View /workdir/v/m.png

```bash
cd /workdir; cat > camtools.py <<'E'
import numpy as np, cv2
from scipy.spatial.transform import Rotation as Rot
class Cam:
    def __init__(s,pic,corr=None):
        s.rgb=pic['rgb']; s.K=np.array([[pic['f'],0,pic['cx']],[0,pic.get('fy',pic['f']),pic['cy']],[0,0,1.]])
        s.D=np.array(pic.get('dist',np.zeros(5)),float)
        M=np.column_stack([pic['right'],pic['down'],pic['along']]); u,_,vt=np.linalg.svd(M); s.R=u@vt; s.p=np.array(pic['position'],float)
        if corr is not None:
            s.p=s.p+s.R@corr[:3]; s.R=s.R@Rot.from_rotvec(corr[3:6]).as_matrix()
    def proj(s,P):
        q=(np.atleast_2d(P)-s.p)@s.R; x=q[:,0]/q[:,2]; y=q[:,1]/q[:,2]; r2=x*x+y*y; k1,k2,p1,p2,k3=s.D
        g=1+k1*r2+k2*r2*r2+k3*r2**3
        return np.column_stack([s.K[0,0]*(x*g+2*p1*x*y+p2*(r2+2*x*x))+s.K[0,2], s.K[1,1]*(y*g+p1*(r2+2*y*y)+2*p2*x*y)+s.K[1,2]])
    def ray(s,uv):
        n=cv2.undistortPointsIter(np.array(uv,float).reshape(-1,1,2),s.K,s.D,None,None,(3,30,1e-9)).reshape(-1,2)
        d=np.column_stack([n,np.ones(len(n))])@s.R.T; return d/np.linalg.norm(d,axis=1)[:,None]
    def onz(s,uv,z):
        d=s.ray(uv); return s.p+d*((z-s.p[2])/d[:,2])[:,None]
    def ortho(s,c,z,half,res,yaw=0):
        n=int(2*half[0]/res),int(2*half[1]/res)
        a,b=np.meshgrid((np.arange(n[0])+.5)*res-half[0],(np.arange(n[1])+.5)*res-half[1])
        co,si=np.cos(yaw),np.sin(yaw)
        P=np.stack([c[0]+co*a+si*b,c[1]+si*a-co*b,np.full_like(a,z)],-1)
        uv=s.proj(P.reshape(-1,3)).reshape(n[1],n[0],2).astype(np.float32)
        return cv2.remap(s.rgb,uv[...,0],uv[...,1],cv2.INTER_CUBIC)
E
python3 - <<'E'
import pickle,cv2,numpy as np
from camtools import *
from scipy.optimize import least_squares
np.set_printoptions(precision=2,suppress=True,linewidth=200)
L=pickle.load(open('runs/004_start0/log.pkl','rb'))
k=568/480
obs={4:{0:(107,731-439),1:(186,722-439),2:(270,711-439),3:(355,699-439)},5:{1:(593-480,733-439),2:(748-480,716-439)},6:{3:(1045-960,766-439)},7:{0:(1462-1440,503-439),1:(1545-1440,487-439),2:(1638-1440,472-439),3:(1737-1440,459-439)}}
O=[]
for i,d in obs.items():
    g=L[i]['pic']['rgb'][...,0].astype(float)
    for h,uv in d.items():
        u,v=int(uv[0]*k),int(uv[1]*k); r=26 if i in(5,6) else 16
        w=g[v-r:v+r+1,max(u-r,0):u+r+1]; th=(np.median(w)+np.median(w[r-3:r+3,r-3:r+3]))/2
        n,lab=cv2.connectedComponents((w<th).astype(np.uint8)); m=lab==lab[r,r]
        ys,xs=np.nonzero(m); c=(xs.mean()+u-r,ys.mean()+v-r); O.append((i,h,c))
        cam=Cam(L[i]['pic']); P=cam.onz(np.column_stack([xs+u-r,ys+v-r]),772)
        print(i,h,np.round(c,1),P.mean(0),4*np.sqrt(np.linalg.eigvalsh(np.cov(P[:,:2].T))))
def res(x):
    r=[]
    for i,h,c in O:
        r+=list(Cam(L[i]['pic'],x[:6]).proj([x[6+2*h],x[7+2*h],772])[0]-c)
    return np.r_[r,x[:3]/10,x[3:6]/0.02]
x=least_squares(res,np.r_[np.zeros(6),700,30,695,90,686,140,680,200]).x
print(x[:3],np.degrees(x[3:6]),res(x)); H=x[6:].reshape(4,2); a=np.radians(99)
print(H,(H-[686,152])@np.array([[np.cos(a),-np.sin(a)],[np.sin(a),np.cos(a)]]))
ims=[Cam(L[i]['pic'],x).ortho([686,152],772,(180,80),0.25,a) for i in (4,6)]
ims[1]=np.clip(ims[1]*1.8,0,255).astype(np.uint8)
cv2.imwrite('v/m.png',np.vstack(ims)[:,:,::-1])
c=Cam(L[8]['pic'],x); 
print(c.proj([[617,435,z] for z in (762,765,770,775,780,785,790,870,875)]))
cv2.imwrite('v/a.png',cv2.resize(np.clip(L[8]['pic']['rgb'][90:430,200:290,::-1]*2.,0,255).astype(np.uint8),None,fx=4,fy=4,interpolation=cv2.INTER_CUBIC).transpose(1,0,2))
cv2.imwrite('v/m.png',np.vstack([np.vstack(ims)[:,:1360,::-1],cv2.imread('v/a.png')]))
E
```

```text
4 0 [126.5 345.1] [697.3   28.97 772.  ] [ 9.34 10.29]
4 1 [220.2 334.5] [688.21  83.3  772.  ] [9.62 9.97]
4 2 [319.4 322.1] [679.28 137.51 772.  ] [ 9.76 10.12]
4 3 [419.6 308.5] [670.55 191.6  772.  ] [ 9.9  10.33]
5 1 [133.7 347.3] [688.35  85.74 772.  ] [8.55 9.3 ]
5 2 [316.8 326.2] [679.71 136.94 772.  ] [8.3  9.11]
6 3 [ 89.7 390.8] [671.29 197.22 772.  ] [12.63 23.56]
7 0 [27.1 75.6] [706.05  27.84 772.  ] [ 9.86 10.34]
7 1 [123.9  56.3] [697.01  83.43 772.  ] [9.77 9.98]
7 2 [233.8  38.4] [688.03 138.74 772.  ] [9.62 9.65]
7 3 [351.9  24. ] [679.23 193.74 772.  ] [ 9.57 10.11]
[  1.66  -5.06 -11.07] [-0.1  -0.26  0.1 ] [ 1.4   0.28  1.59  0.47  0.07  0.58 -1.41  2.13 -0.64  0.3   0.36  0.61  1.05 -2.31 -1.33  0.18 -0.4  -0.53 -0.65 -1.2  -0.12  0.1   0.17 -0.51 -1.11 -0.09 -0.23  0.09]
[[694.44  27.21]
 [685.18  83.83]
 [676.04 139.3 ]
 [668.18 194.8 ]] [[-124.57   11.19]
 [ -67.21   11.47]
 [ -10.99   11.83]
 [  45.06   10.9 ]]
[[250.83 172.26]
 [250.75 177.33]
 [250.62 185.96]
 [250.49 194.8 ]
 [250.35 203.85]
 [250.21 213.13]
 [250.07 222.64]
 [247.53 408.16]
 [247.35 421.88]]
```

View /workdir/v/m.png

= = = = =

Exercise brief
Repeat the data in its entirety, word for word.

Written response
View /workdir/v/m.png

```bash
cd /workdir; cat > camtools.py <<'E'
import numpy as np, cv2
from scipy.spatial.transform import Rotation as Rot
class Cam:
    def __init__(s,pic,corr=None):
        s.rgb=pic['rgb']; s.K=np.array([[pic['f'],0,pic['cx']],[0,pic.get('fy',pic['f']),pic['cy']],[0,0,1.]])
        s.D=np.array(pic.get('dist',np.zeros(5)),float)
        M=np.column_stack([pic['right'],pic['down'],pic['along']]); u,_,vt=np.linalg.svd(M); s.R=u@vt; s.p=np.array(pic['position'],float)
        if corr is not None:
            s.p=s.p+s.R@corr[:3]; s.R=s.R@Rot.from_rotvec(corr[3:6]).as_matrix()
    def proj(s,P):
        q=(np.atleast_2d(P)-s.p)@s.R; x=q[:,0]/q[:,2]; y=q[:,1]/q[:,2]; r2=x*x+y*y; k1,k2,p1,p2,k3=s.D
        g=1+k1*r2+k2*r2*r2+k3*r2**3
        return np.column_stack([s.K[0,0]*(x*g+2*p1*x*y+p2*(r2+2*x*x))+s.K[0,2], s.K[1,1]*(y*g+p1*(r2+2*y*y)+2*p2*x*y)+s.K[1,2]])
    def ray(s,uv):
        n=cv2.undistortPointsIter(np.array(uv,float).reshape(-1,1,2),s.K,s.D,None,None,(3,30,1e-9)).reshape(-1,2)
        d=np.column_stack([n,np.ones(len(n))])@s.R.T; return d/np.linalg.norm(d,axis=1)[:,None]
    def onz(s,uv,z):
        d=s.ray(uv); return s.p+d*((z-s.p[2])/d[:,2])[:,None]
    def ortho(s,c,z,half,res,yaw=0):
        n=int(2*half[0]/res),int(2*half[1]/res)
        a,b=np.meshgrid((np.arange(n[0])+.5)*res-half[0],(np.arange(n[1])+.5)*res-half[1])
        co,si=np.cos(yaw),np.sin(yaw)
        P=np.stack([c[0]+co*a+si*b,c[1]+si*a-co*b,np.full_like(a,z)],-1)
        uv=s.proj(P.reshape(-1,3)).reshape(n[1],n[0],2).astype(np.float32)
        return cv2.remap(s.rgb,uv[...,0],uv[...,1],cv2.INTER_CUBIC)
E
python3 - <<'E'
import pickle,cv2,numpy as np
from camtools import *
from scipy.optimize import least_squares
np.set_printoptions(precision=2,suppress=True,linewidth=200)
L=pickle.load(open('runs/004_start0/log.pkl','rb'))
k=568/480
obs={4:{0:(107,731-439),1:(186,722-439),2:(270,711-439),3:(355,699-439)},5:{1:(593-480,733-439),2:(748-480,716-439)},6:{3:(1045-960,766-439)},7:{0:(1462-1440,503-439),1:(1545-1440,487-439),2:(1638-1440,472-439),3:(1737-1440,459-439)}}
O=[]
for i,d in obs.items():
    g=L[i]['pic']['rgb'][...,0].astype(float)
    for h,uv in d.items():
        u,v=int(uv[0]*k),int(uv[1]*k); r=26 if i in(5,6) else 16
        w=g[v-r:v+r+1,max(u-r,0):u+r+1]; th=(np.median(w)+np.median(w[r-3:r+3,r-3:r+3]))/2
        n,lab=cv2.connectedComponents((w<th).astype(np.uint8)); m=lab==lab[r,r]
        ys,xs=np.nonzero(m); c=(xs.mean()+u-r,ys.mean()+v-r); O.append((i,h,c))
        cam=Cam(L[i]['pic']); P=cam.onz(np.column_stack([xs+u-r,ys+v-r]),772)
        print(i,h,np.round(c,1),P.mean(0),4*np.sqrt(np.linalg.eigvalsh(np.cov(P[:,:2].T))))
def res(x):
    r=[]
    for i,h,c in O:
        r+=list(Cam(L[i]['pic'],x[:6]).proj([x[6+2*h],x[7+2*h],772])[0]-c)
    return np.r_[r,x[:3]/10,x[3:6]/0.02]
x=least_squares(res,np.r_[np.zeros(6),700,30,695,90,686,140,680,200]).x
print(x[:3],np.degrees(x[3:6]),res(x)); H=x[6:].reshape(4,2); a=np.radians(99)
print(H,(H-[686,152])@np.array([[np.cos(a),-np.sin(a)],[np.sin(a),np.cos(a)]]))
ims=[Cam(L[i]['pic'],x).ortho([686,152],772,(180,80),0.25,a) for i in (4,6)]
ims[1]=np.clip(ims[1]*1.8,0,255).astype(np.uint8)
cv2.imwrite('v/m.png',np.vstack(ims)[:,:,::-1])
c=Cam(L[8]['pic'],x); 
print(c.proj([[617,435,z] for z in (762,765,770,775,780,785,790,870,875)]))
cv2.imwrite('v/a.png',cv2.resize(np.clip(L[8]['pic']['rgb'][90:430,200:290,::-1]*2.,0,255).astype(np.uint8),None,fx=4,fy=4,interpolation=cv2.INTER_CUBIC).transpose(1,0,2))
cv2.imwrite('v/m.png',np.vstack([np.vstack(ims)[:,:1360,::-1],cv2.imread('v/a.png')]))
E
```

```text
4 0 [126.5 345.1] [697.3   28.97 772.  ] [ 9.34 10.29]
4 1 [220.2 334.5] [688.21  83.3  772.  ] [9.62 9.97]
4 2 [319.4 322.1] [679.28 137.51 772.  ] [ 9.76 10.12]
4 3 [419.6 308.5] [670.55 191.6  772.  ] [ 9.9  10.33]
5 1 [133.7 347.3] [688.35  85.74 772.  ] [8.55 9.3 ]
5 2 [316.8 326.2] [679.71 136.94 772.  ] [8.3  9.11]
6 3 [ 89.7 390.8] [671.29 197.22 772.  ] [12.63 23.56]
7 0 [27.1 75.6] [706.05  27.84 772.  ] [ 9.86 10.34]
7 1 [123.9  56.3] [697.01  83.43 772.  ] [9.77 9.98]
7 2 [233.8  38.4] [688.03 138.74 772.  ] [9.62 9.65]
7 3 [351.9  24. ] [679.23 193.74 772.  ] [ 9.57 10.11]
[  1.66  -5.06 -11.07] [-0.1  -0.26  0.1 ] [ 1.4   0.28  1.59  0.47  0.07  0.58 -1.41  2.13 -0.64  0.3   0.36  0.61  1.05 -2.31 -1.33  0.18 -0.4  -0.53 -0.65 -1.2  -0.12  0.1   0.17 -0.51 -1.11 -0.09 -0.23  0.09]
[[694.44  27.21]
 [685.18  83.83]
 [676.04 139.3 ]
 [668.18 194.8 ]] [[-124.57   11.19]
 [ -67.21   11.47]
 [ -10.99   11.83]
 [  45.06   10.9 ]]
[[250.83 172.26]
 [250.75 177.33]
 [250.62 185.96]
 [250.49 194.8 ]
 [250.35 203.85]
 [250.21 213.13]
 [250.07 222.64]
 [247.53 408.16]
 [247.35 421.88]]
```

View /workdir/v/m.png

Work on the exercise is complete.